Pachycephalosaurus wyomingensis PAK-ee-SEF-uh-loh-SOR-us
"Thick-headed lizard"
You 1.8 m (5.9 ft) tall
Pachycephalosaurus 4.5 m (14.8 ft) long
3 people holding hands
- Length
- 4.5 m (14.8 ft) — About 4.5 m long, ~450 kg — with a dome of skull bone 25 cm thick.
- Period
- Late Cretaceous (70–66 Mya)
- Place
- North America · Montana · Wyoming · South Dakota
- Food
- Omnivore — Plants mostly, but the teeth suggest some animal matter too — fruit, insects, small lizards.
Pachycephalosaurus had a head built like a battering ram. The top of its skull was solid bone 25 cm thick, surrounded by a circle of small bony bumps. For decades scientists thought this meant head-butting fights like modern bighorn sheep.
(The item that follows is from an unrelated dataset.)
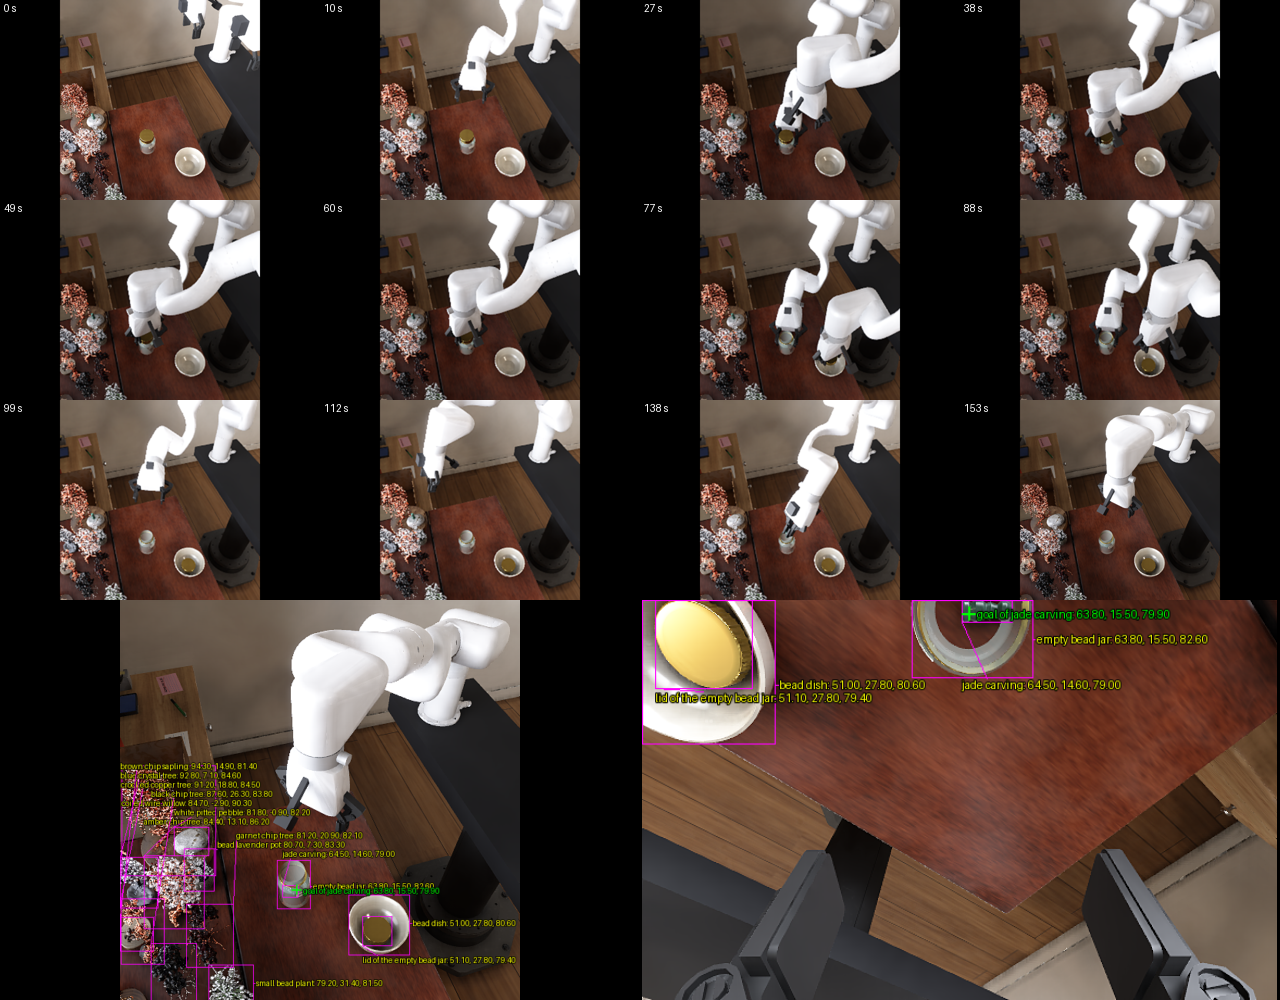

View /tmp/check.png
Newer studies actually found healed injuries on dome surfaces — proof that the heads were used in combat after all.
What we know
- Skull dome up to 25 cm of solid bone — thickest of any known animal.
- Healed injuries on the domes confirm they were used in combat.
- Lived alongside T. rex, Triceratops, and Edmontosaurus in the last million years of the Cretaceous.
- Mostly known from skulls — body skeletons are rare.
What we guess
- Whether the fights were head-to-head ramming or flank-butting like giraffes.
- Whether males and females both fought, or only males.
- Whether dome shape changed with age — Stygimoloch and Dracorex may be juvenile Pachycephalosaurus.